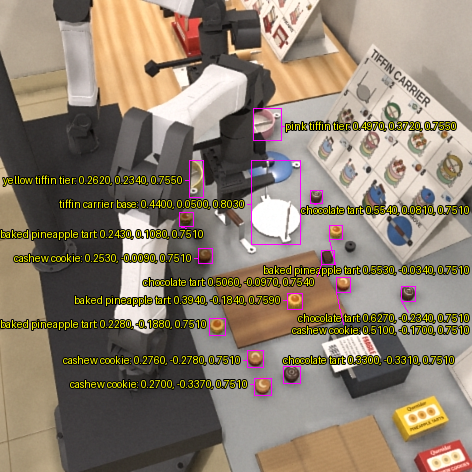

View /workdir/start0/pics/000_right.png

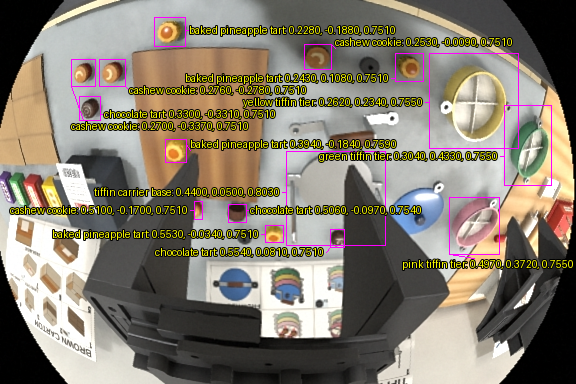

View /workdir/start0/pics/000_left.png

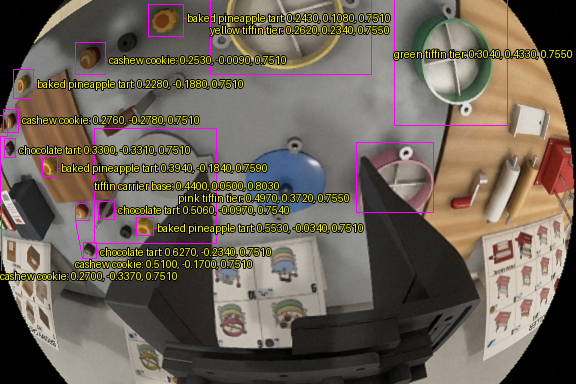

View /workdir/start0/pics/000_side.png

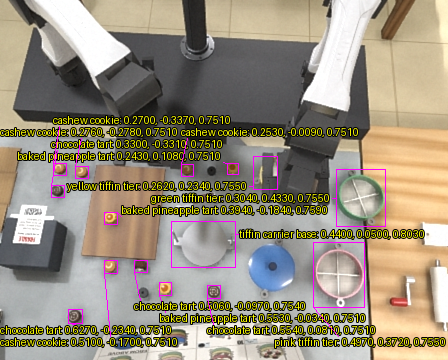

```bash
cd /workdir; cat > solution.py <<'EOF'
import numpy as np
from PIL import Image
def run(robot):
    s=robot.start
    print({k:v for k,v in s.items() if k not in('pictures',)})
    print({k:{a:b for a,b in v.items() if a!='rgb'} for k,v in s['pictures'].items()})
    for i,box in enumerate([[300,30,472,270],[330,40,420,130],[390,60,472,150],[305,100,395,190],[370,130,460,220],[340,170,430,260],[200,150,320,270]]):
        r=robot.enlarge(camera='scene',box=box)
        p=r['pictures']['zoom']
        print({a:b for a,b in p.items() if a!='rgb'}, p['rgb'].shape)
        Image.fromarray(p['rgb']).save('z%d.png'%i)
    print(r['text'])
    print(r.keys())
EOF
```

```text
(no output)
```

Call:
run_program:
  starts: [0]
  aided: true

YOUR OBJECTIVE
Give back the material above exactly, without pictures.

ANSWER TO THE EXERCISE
View /workdir/start0/pics/000_right.png


View /workdir/start0/pics/000_left.png


View /workdir/start0/pics/000_side.png


```bash
cd /workdir; cat > solution.py <<'EOF'
import numpy as np
from PIL import Image
def run(robot):
    s=robot.start
    print({k:v for k,v in s.items() if k not in('pictures',)})
    print({k:{a:b for a,b in v.items() if a!='rgb'} for k,v in s['pictures'].items()})
    for i,box in enumerate([[300,30,472,270],[330,40,420,130],[390,60,472,150],[305,100,395,190],[370,130,460,220],[340,170,430,260],[200,150,320,270]]):
        r=robot.enlarge(camera='scene',box=box)
        p=r['pictures']['zoom']
        print({a:b for a,b in p.items() if a!='rgb'}, p['rgb'].shape)
        Image.fromarray(p['rgb']).save('z%d.png'%i)
    print(r['text'])
    print(r.keys())
EOF
```

```text
(no output)
```

Call:
run_program:
  starts: [0]
  aided: true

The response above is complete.